Well, Greenland: Migration had two and a half times the budget, and it is markedly worse. This time, it isn’t better than expected—it quite squarely meets expectations, and that’s not really a compliment. Gerard Butler pivoted into a full-time career of these B-movie disaster or action vehicles, several of which have actually been fun on their own terms, but we’ve reached the point where we’re getting diminishing returns even in that context.

So here’s the key difference between Greenland and Greenland: Migration. The first film used its special effects sparingly and effectively, and this film leans so much harder into the effects that their still-limited budget is even more apparent. This could have been a compelling survivalist drama if the script weren’t so deeply stupid, which means that even with what tools they had available, they could have at least entertained us with more thrilling set pieces.
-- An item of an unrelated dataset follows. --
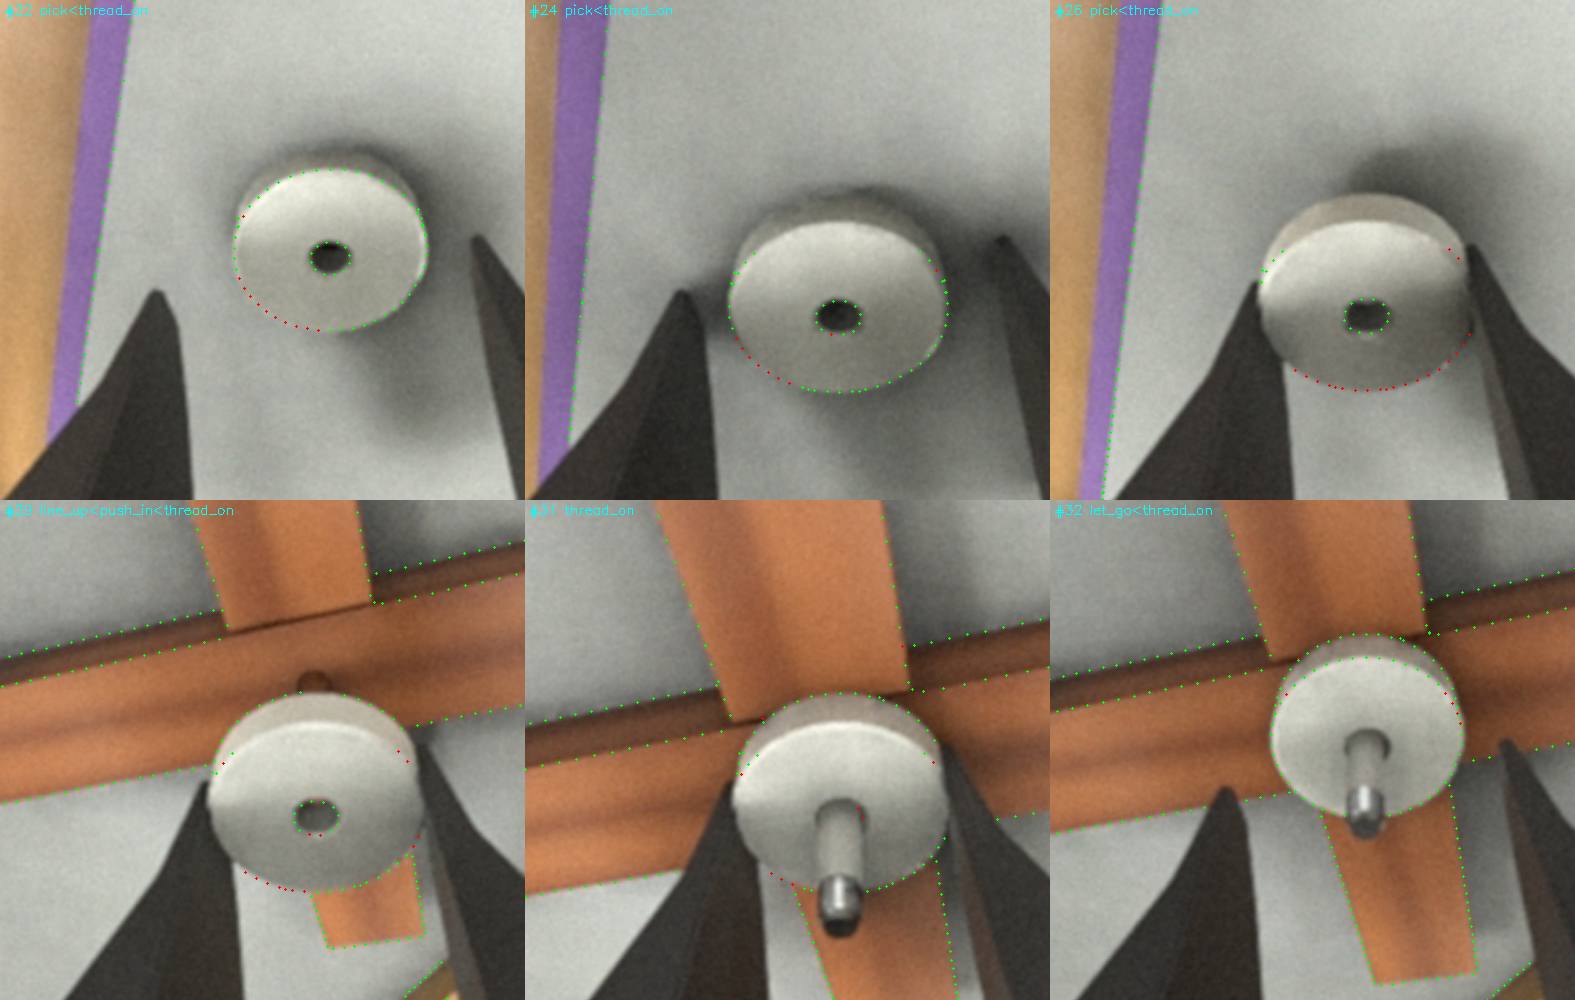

The greenland tsunami that we see is very early in the film, and the most thrilling sequence in it. It’s all downhill from there. Or rather, across the Atlantic Ocean, through a flooded Liverpool and a dried-out English Channel (someone explain this to me), and across war-ravaged France from there. There is a meteor shower that recalls the coolest action in the first film that’s relatively thrilling, if brief.

But in the end, something so dumb occurs that I covered my faces with my hands while saying “Oh my god.” This film has an earnestness that has no self-awareness, which makes it amusing in its way. I laughed several times. And now I can check this one off my list, and never watch it again.

I am stunned too. By how dumb this is.